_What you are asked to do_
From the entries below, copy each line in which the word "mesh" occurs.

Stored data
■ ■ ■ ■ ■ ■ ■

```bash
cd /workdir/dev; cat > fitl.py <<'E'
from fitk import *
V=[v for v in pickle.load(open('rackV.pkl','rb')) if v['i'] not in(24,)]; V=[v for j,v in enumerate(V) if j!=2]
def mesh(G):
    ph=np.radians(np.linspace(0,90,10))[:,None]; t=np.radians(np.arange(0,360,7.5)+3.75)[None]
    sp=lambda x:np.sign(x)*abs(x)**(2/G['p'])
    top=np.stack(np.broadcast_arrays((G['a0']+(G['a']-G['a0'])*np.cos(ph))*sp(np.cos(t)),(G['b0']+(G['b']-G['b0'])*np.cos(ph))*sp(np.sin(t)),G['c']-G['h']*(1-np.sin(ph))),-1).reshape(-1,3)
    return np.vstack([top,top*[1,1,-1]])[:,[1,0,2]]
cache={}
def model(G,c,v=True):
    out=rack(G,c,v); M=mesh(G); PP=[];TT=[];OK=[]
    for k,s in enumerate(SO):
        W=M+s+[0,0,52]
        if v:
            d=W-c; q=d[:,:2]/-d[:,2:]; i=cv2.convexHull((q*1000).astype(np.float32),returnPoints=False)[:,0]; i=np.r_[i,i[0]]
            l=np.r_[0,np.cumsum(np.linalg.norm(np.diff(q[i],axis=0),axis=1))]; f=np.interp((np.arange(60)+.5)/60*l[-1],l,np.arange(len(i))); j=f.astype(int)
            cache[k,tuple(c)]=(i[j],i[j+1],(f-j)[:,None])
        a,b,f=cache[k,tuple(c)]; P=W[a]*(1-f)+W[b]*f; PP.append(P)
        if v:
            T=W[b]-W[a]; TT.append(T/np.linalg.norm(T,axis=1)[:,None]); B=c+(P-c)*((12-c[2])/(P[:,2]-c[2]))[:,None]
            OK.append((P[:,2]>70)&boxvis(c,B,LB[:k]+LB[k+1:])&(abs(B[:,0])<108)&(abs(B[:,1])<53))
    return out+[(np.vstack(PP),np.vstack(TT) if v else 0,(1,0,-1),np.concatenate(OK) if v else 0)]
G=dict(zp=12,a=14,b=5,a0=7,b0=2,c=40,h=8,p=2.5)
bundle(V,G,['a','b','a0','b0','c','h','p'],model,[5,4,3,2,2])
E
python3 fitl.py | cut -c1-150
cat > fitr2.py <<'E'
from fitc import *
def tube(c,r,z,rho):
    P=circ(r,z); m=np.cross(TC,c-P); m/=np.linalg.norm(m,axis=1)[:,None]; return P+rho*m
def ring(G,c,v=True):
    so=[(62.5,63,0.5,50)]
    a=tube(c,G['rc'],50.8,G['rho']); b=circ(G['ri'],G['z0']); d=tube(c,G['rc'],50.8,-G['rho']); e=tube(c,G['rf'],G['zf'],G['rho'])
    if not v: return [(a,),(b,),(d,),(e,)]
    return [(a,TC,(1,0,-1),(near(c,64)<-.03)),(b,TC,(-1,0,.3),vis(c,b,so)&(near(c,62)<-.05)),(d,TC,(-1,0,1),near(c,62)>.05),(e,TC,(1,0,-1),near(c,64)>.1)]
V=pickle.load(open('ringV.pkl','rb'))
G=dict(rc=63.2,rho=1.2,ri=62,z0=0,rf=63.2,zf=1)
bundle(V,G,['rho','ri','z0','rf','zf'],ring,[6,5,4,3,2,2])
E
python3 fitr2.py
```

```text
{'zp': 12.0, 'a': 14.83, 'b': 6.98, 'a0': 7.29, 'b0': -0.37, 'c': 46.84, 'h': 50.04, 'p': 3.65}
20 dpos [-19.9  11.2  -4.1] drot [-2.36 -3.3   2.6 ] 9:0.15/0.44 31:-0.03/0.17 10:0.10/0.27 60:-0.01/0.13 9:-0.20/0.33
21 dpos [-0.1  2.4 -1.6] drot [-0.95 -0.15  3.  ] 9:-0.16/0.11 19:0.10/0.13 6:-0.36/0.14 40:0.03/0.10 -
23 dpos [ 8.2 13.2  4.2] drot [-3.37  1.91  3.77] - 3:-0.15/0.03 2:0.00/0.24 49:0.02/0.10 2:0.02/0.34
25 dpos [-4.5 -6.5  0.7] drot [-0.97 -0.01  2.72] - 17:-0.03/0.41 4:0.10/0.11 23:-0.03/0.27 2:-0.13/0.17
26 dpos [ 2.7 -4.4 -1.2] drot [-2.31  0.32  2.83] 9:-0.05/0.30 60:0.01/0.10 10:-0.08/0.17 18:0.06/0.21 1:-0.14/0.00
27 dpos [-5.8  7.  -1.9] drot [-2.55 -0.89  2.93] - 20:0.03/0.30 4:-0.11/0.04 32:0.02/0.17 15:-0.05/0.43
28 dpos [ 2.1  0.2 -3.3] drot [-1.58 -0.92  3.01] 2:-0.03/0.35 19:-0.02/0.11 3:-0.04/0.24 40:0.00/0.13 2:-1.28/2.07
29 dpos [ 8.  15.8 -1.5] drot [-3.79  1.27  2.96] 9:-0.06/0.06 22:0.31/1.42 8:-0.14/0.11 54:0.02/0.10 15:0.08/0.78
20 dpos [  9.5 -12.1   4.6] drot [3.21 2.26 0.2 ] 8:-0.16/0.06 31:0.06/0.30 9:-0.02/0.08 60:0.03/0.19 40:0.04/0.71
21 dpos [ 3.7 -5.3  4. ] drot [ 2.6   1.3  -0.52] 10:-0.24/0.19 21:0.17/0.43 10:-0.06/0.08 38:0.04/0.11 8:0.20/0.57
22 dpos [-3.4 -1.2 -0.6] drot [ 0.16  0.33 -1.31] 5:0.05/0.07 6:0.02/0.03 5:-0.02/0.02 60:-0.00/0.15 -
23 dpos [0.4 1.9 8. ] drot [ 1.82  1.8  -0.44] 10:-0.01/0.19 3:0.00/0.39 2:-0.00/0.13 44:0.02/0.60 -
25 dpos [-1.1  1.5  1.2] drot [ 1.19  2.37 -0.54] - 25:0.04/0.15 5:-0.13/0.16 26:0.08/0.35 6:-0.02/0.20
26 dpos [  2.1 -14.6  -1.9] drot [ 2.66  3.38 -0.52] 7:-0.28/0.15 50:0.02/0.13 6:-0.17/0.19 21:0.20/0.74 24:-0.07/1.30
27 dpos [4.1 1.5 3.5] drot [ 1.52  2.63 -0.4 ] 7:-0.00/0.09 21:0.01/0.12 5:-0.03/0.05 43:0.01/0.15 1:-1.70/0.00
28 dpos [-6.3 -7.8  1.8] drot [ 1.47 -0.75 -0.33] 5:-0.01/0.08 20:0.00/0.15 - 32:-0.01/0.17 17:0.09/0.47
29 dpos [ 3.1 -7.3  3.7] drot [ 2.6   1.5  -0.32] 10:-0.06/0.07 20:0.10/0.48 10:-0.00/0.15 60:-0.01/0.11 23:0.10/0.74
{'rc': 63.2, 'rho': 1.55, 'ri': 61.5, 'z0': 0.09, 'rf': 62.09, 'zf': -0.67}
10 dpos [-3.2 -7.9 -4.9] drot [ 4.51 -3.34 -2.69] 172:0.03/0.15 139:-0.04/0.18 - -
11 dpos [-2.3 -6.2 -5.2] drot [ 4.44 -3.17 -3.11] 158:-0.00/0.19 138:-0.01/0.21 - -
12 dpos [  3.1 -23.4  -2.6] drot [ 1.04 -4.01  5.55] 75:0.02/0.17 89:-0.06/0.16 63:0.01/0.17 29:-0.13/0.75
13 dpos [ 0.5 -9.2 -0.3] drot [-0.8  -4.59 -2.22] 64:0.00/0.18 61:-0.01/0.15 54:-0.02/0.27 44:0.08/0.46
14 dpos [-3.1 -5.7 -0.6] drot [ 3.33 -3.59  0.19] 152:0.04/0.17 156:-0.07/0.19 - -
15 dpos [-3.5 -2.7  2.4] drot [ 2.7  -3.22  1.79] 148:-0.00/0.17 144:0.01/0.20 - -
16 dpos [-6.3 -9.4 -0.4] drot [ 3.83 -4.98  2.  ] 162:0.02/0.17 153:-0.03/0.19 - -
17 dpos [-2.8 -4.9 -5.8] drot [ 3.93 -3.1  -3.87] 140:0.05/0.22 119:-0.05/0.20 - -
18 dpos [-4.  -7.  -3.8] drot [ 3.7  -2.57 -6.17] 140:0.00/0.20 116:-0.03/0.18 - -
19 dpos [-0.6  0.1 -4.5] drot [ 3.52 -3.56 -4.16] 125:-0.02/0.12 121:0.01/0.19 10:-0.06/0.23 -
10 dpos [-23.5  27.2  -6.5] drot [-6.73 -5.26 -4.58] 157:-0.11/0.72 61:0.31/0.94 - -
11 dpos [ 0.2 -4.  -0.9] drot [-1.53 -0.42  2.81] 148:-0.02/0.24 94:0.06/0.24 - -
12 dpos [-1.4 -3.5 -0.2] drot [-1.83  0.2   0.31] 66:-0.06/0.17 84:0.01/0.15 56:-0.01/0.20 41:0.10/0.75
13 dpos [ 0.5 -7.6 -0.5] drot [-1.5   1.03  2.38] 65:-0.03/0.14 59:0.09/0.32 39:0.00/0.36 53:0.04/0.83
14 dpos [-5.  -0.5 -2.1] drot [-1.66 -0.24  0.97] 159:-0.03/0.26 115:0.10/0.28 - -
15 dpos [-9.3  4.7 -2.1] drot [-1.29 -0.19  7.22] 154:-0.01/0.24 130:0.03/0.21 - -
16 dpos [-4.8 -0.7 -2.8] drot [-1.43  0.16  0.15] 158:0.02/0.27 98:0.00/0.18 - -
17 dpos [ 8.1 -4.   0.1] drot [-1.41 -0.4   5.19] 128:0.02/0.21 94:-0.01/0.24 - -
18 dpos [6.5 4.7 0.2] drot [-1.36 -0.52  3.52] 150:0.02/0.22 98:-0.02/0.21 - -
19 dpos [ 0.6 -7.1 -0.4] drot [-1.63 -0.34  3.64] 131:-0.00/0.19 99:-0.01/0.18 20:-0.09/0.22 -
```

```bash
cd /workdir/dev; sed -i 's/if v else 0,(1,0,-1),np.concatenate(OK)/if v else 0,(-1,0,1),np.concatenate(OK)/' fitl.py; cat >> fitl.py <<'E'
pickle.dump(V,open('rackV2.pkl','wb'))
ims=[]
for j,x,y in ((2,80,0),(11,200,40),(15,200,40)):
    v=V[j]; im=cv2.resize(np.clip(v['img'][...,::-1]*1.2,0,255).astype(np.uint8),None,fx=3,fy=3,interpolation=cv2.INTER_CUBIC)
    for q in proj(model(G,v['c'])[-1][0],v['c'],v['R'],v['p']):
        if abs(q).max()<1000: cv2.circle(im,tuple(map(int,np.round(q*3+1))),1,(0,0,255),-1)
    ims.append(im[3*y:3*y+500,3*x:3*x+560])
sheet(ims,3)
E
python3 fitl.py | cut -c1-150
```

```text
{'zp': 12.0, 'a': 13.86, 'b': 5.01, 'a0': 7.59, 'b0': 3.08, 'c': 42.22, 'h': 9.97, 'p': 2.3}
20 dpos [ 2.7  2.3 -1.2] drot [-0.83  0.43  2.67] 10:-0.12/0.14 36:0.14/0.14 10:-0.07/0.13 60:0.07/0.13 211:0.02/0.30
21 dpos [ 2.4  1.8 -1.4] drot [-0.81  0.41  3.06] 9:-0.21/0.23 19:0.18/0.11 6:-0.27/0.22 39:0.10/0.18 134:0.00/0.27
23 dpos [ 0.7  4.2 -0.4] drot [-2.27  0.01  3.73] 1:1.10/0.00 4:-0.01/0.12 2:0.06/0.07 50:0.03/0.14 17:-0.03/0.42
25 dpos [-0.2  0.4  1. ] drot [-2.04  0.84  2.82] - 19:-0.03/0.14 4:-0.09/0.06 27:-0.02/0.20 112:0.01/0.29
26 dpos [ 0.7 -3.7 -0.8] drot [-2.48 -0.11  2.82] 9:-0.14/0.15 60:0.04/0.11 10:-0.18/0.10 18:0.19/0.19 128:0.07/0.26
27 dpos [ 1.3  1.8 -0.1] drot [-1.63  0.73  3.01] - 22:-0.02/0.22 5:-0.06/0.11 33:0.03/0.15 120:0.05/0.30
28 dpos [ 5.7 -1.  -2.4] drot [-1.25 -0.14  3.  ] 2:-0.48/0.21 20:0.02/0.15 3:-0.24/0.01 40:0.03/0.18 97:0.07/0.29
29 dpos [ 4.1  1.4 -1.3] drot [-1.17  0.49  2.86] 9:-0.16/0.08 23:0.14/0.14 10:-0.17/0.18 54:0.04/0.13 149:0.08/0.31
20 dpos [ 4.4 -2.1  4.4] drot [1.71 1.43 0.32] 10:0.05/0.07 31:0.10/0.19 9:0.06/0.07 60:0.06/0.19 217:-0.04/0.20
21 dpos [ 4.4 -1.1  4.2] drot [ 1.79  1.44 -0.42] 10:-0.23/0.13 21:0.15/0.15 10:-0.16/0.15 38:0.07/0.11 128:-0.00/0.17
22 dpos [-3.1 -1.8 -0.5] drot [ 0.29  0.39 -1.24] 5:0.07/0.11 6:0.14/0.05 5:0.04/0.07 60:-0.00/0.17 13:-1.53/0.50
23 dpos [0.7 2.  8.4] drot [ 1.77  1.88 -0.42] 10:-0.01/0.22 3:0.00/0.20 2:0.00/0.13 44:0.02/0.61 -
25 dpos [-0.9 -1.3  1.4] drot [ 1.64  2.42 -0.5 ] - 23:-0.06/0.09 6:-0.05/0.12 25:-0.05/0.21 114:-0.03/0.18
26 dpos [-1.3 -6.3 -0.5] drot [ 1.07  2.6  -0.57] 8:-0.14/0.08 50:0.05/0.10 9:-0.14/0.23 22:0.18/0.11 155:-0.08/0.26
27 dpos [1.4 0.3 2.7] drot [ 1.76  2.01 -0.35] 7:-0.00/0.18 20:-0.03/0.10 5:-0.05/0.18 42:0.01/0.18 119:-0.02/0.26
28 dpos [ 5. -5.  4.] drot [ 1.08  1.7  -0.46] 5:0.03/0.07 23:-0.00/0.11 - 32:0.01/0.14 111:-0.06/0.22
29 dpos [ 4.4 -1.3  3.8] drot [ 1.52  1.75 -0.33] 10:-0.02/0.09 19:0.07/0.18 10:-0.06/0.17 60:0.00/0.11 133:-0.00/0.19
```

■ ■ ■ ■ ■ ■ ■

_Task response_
def mesh(G):
    out=rack(G,c,v); M=mesh(G); PP=[];TT=[];OK=[]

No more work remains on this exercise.